Exoman, a project from St. Petersburg presented as “an entirely new class of powered exoskeletons,” was also much acclaimed.

Exoskeletons enable a person to work with heavy objects in situations where physical strength of the person is not enough, and the use of machines is impossible or impractical.

“The Americans spent 10 years and $100 million to make their prototype, but we made our own model in 48 hours using an angle grinder and welding,” boasted young project founder Alexey Sotnikov. “Imagine what we can do in two years!”

Few Russian companies among leading sponsors

Having borrowed its concept from the MIT $100K Entrepreneurship Competition, the BIT contest — short for Business of Innovative Technologies — is designed to help innovative projects emerge from across Russia with the participation of leading business and technical universities.

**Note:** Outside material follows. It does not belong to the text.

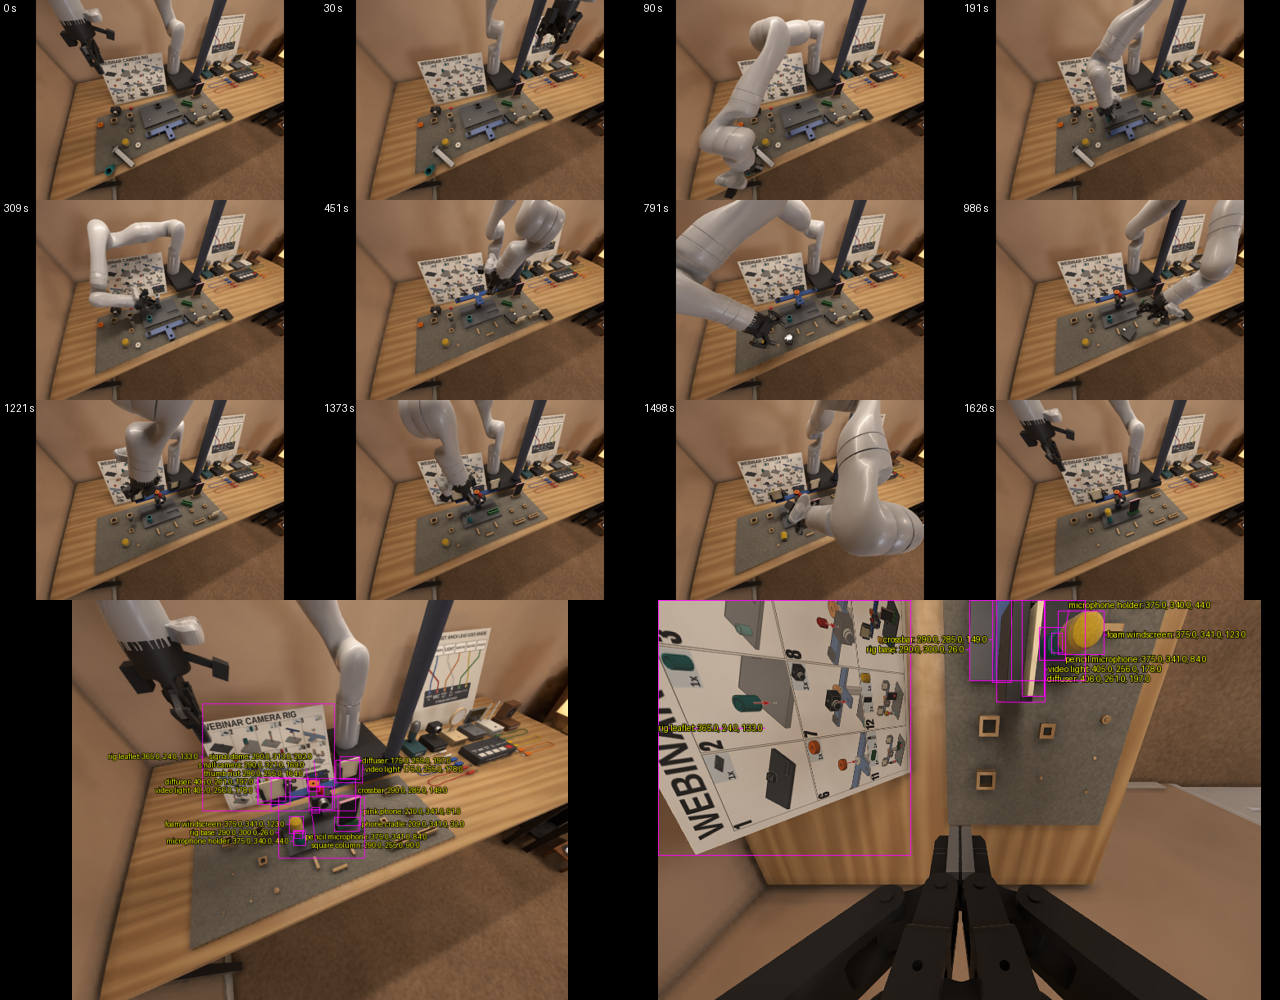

This year, in addition to participants from Moscow, BIT attracted teams from eight Russian regions as well as from Belarus and Kazakhstan.

After initial selection at the regional level — the contest received 700 applications this year — 13 projects were presented in the finale round of judging.

The competition was supported by the Russian Venture Company, the state owned fund of funds dedicated to innovation. MTS, a leading Russian mobile operator, was the only major Russian high tech company to sponsor the finale. Though offering rather modest prizes, international giants Intel, Cisco Systems, and Microsoft gained strong exposure at the event.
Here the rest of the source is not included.